Breakthrough in energy efficient Artificial Intelligence
Running the AI on local devices makes the applications more robust and privacy-friendly: robust, because a network connection with the cloud is no longer necessary. And more privacy friendly because data can be stored and processed locally.
The mathematical breakthrough has been achieved by researchers of Centrum Wiskunde & Informatica (CWI), the Dutch national research center for mathematics and computer science together with the IMEC/Holst Research Centre from Eindhoven. The results have been published in a paper (by Bojian Yin, Federico Corradi, and Sander M. Bohté) of the International Conference on Neuromorphic Systems. The underlying mathematical algorithms have been made available open source.

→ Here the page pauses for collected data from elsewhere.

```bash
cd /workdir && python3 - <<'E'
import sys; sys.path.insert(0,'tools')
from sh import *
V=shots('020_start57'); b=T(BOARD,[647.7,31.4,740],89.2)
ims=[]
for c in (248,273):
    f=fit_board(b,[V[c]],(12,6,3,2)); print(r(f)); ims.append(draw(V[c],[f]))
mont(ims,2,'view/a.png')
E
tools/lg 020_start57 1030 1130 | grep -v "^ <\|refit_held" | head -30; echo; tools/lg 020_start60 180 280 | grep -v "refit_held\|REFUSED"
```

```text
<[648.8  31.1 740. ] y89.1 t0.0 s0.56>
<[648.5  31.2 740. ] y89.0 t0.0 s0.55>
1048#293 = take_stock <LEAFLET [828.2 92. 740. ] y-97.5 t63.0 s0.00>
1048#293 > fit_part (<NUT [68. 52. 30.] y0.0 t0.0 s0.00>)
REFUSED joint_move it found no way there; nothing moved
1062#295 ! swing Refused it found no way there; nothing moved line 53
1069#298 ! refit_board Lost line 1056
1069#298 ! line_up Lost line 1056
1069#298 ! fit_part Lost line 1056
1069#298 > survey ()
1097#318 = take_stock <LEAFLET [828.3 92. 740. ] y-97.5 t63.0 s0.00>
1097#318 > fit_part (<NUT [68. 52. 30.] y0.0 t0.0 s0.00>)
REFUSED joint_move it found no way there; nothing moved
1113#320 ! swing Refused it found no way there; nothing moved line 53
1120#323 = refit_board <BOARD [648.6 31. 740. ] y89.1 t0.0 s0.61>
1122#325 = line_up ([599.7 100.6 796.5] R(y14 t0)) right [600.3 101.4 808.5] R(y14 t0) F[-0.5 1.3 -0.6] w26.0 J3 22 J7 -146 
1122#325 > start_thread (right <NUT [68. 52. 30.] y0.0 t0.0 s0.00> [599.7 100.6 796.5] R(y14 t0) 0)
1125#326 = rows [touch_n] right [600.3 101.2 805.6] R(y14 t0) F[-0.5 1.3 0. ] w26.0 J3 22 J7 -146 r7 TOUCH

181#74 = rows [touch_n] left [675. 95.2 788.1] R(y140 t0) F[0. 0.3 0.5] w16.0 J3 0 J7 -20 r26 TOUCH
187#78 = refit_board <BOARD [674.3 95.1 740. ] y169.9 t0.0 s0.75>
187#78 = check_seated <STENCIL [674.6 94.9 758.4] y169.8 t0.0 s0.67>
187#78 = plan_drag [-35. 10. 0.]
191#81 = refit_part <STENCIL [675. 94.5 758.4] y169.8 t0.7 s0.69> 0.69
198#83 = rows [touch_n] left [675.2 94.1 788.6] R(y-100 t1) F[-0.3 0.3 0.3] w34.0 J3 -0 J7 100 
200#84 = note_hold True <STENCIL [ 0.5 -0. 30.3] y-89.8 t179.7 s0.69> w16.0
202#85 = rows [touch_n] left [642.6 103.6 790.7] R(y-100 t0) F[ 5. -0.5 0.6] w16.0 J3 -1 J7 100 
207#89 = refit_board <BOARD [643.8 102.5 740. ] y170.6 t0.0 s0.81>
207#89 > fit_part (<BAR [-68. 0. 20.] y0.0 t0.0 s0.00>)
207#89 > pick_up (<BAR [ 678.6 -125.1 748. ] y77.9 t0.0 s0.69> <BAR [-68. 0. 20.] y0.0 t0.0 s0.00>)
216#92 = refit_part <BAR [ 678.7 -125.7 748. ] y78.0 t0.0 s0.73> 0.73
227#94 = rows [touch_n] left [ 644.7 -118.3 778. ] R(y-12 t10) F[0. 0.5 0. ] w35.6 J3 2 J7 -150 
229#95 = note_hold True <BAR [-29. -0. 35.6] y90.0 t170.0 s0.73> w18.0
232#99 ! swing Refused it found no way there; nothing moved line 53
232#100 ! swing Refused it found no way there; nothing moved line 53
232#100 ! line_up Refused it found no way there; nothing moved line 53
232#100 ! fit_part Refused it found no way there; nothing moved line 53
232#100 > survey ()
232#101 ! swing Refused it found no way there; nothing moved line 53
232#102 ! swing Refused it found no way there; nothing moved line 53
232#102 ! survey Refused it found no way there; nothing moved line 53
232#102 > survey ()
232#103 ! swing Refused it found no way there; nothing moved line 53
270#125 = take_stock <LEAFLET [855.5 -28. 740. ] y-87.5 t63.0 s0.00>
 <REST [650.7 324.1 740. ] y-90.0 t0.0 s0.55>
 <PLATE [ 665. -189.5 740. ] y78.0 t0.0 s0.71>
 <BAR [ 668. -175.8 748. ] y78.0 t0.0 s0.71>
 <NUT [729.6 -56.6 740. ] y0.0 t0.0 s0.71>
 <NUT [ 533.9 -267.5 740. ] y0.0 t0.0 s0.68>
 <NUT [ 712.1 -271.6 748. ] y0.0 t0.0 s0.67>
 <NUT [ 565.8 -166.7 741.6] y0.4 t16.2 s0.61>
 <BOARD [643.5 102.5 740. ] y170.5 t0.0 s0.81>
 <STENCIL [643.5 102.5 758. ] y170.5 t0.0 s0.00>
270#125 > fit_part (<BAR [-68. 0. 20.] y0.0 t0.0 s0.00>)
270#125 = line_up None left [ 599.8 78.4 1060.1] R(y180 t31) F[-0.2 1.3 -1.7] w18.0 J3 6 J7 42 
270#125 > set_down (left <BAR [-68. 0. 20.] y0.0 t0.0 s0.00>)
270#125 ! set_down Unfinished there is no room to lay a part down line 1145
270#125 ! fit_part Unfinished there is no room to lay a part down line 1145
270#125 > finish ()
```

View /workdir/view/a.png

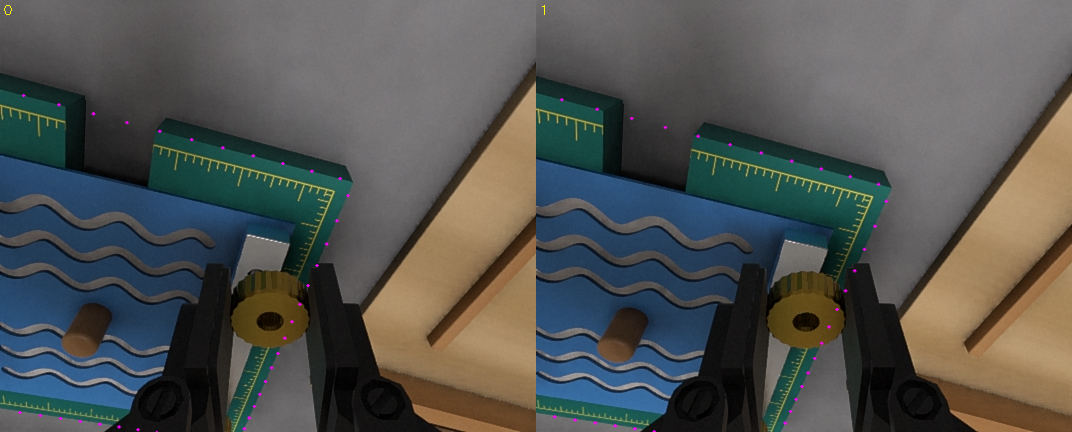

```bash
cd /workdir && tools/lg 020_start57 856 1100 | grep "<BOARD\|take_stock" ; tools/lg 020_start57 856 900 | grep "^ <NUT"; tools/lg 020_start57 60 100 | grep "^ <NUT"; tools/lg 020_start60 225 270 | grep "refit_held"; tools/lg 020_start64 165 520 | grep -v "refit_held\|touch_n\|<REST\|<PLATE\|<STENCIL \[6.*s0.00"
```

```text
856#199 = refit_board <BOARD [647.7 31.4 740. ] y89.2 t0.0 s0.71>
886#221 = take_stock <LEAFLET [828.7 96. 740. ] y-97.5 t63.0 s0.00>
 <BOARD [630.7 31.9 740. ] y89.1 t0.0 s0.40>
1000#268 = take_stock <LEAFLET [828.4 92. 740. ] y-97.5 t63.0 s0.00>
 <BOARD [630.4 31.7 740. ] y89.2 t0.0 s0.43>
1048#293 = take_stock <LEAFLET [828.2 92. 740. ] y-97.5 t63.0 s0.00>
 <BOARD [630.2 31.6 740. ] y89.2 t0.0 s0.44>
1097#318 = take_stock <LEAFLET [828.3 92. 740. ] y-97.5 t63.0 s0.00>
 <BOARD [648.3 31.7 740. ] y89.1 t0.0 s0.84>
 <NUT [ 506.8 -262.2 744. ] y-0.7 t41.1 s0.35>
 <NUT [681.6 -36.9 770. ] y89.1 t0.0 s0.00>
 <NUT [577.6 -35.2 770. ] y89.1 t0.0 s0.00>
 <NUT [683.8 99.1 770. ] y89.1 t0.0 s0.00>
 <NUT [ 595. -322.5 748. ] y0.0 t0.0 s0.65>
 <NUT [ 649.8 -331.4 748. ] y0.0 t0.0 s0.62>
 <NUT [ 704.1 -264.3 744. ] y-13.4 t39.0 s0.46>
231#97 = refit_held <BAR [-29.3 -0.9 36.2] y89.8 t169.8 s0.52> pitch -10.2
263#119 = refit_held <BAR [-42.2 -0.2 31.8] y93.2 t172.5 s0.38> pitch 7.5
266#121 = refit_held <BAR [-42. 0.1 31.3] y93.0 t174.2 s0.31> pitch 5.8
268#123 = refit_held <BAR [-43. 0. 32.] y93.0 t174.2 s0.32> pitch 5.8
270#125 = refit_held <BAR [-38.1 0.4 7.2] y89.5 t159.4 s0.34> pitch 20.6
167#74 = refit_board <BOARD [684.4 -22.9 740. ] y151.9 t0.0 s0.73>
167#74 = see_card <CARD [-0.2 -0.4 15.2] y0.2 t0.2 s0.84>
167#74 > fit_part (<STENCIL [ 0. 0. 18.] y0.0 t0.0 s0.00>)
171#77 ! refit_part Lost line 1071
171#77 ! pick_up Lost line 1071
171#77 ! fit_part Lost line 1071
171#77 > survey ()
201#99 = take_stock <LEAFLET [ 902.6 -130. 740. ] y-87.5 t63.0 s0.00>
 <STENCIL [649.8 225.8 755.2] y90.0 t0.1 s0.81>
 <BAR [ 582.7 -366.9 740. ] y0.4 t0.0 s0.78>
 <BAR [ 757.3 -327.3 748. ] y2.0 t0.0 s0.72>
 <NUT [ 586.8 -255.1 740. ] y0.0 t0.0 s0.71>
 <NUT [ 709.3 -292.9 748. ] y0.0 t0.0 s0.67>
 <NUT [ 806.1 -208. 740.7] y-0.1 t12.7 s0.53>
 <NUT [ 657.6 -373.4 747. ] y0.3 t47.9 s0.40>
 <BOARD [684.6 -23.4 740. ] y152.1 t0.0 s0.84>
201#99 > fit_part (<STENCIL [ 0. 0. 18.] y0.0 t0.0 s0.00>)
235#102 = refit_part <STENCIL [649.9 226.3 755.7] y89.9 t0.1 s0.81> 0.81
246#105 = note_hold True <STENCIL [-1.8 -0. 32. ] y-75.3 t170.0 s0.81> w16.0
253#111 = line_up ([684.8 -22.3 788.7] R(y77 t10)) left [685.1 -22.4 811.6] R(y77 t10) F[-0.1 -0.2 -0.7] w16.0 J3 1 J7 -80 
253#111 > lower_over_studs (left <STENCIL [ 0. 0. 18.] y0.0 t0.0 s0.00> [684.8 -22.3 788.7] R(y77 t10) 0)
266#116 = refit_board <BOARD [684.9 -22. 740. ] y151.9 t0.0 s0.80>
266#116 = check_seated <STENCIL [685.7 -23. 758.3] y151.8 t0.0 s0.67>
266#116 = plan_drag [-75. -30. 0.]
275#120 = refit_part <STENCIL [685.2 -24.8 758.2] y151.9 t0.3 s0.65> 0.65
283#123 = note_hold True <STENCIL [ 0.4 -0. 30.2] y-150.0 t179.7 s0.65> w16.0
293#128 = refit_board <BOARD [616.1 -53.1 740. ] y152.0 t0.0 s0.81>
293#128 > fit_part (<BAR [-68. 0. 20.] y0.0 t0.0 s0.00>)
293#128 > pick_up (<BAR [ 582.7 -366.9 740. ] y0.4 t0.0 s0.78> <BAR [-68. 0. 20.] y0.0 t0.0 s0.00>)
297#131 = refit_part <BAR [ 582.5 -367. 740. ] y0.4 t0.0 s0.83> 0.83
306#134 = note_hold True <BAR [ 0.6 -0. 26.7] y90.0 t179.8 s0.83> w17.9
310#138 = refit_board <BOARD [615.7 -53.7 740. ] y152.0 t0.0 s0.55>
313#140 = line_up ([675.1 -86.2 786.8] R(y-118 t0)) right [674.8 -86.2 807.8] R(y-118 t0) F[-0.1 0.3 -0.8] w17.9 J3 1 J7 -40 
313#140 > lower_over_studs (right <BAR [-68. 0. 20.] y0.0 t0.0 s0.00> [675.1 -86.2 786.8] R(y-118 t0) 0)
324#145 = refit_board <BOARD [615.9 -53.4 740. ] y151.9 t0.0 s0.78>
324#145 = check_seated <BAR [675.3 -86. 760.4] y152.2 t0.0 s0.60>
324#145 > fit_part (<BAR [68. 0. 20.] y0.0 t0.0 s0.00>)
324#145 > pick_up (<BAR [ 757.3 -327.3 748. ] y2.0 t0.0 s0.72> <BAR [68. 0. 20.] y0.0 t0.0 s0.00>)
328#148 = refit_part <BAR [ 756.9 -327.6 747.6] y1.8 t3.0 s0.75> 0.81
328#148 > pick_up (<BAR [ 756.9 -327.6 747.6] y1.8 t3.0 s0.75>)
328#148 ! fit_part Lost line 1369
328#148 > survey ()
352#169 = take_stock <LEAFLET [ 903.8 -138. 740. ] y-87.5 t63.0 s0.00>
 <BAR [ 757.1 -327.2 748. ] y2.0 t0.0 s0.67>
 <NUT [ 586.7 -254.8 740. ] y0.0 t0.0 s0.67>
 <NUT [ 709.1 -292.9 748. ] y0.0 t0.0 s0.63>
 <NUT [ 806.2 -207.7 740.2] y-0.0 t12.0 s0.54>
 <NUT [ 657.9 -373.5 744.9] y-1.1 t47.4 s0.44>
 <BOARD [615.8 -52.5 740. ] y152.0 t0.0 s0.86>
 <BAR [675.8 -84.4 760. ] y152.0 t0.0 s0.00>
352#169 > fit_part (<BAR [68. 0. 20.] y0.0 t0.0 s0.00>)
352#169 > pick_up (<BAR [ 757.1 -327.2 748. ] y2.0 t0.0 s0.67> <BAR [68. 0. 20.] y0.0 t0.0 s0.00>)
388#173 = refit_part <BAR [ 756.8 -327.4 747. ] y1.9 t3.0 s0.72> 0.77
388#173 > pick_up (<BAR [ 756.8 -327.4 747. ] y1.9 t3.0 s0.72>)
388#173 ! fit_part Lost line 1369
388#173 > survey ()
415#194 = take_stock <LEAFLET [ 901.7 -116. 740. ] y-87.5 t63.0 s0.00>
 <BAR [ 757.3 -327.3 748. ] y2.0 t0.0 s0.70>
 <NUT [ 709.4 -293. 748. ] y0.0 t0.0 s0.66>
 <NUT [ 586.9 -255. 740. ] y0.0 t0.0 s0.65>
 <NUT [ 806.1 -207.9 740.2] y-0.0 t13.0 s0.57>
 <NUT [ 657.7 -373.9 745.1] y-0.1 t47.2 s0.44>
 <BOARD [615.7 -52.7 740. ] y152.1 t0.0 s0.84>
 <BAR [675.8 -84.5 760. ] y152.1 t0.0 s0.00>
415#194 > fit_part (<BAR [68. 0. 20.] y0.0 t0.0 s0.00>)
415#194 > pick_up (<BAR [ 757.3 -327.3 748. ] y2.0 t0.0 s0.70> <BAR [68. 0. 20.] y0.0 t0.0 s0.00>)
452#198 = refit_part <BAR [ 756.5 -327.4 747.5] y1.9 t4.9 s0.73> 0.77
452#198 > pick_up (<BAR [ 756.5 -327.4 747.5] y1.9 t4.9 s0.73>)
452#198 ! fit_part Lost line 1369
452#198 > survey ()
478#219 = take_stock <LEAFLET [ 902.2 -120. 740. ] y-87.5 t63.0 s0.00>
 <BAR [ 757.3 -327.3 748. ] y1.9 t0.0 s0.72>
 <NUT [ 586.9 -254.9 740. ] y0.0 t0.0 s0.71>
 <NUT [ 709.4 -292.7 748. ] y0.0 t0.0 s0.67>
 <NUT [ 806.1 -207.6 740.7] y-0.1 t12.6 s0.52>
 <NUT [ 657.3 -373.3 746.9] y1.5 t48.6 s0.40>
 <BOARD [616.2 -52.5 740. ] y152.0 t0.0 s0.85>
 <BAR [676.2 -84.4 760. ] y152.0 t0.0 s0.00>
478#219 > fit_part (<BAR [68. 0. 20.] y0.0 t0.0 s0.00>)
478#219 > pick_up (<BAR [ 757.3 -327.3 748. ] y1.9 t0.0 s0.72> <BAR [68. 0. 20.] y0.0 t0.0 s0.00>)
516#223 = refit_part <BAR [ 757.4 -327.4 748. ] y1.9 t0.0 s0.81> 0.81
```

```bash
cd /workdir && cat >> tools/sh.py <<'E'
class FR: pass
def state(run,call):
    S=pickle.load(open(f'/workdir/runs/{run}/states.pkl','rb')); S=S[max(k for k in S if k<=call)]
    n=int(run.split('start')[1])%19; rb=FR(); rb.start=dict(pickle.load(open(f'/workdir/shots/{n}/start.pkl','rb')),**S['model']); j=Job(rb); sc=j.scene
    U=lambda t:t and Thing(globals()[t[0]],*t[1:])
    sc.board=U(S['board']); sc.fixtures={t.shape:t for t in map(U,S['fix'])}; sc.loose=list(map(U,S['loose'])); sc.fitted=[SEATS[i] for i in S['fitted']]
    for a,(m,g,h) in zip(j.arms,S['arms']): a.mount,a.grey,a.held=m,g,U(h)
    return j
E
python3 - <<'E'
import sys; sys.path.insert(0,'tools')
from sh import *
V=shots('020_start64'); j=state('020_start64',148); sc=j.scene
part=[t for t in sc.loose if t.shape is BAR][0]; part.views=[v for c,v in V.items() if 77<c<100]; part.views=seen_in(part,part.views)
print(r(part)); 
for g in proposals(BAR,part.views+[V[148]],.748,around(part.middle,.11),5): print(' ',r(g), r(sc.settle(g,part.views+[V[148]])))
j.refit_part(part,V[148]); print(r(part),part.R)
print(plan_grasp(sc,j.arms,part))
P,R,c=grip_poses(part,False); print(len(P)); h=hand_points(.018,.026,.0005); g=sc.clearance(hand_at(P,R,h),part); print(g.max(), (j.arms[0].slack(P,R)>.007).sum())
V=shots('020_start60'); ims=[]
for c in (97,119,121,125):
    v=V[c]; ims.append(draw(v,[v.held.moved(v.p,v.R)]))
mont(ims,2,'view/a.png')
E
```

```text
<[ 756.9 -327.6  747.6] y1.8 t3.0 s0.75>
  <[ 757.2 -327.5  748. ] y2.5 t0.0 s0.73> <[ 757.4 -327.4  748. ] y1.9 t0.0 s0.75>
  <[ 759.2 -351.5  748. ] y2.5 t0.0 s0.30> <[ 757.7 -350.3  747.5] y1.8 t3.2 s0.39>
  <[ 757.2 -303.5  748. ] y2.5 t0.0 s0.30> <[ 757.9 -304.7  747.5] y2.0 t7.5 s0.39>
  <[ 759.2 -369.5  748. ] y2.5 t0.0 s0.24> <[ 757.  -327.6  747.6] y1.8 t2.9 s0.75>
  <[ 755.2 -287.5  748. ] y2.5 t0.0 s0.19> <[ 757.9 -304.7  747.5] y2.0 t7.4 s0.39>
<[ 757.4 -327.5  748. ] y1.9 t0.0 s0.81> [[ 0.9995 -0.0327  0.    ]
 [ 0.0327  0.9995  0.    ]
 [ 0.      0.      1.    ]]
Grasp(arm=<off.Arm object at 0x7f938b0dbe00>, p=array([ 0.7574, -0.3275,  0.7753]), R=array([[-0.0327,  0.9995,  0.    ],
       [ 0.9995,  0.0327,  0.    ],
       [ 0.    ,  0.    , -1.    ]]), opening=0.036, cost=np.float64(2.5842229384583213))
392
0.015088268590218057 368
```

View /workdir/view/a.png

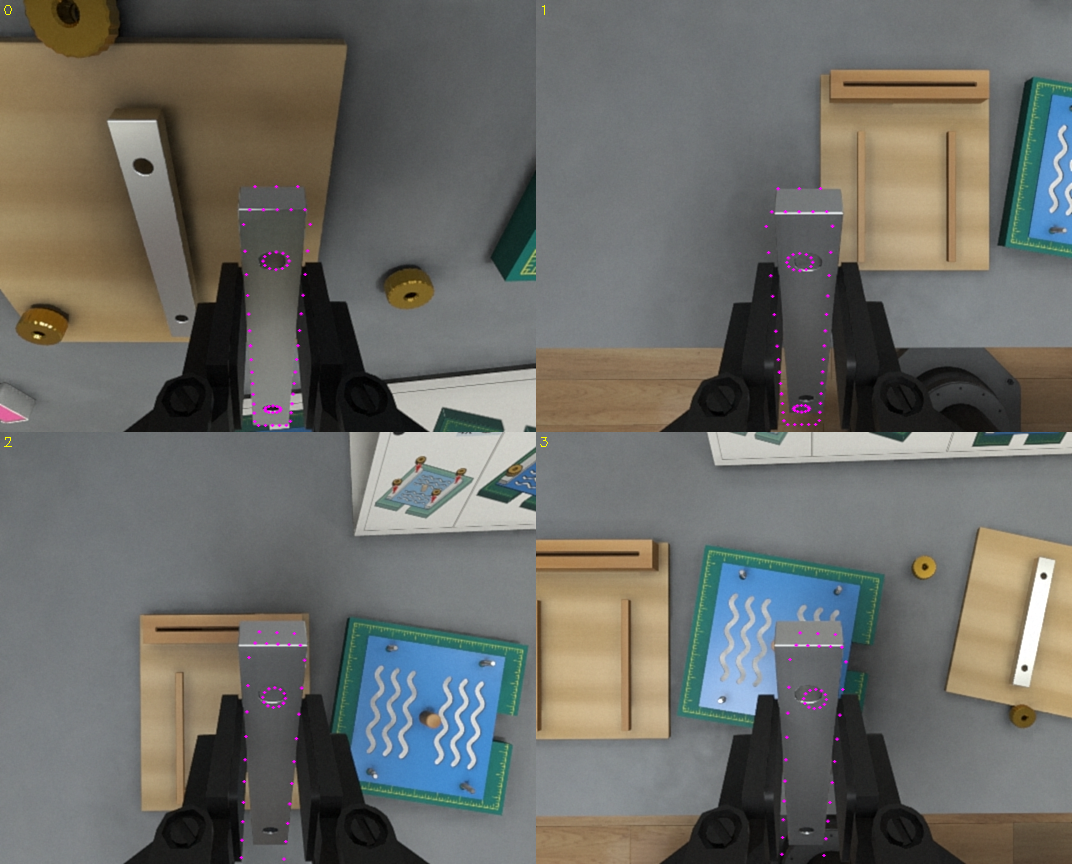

Under supervision of CWI researcher and UvA professor cognitive neurobiology Sander Bohté, researchers developed a learning algorithm for so-called spiking neural networks. Such networks have been around for some time, but are very difficult to handle from a mathematical perspective, making it hard to put them into practice so far. The new algorithm is groundbreaking in two ways: the neurons in the network are required to communicate a lot less frequently, and each individual neuron has to execute fewer calculations.
“The combination of these two breakthroughs make AI algorithms a thousand times more energy efficient in comparison with standard neural networks, and a factor hundred more energy efficient than current state-of-the-art neural networks”, says principal investigator Sander Bohté.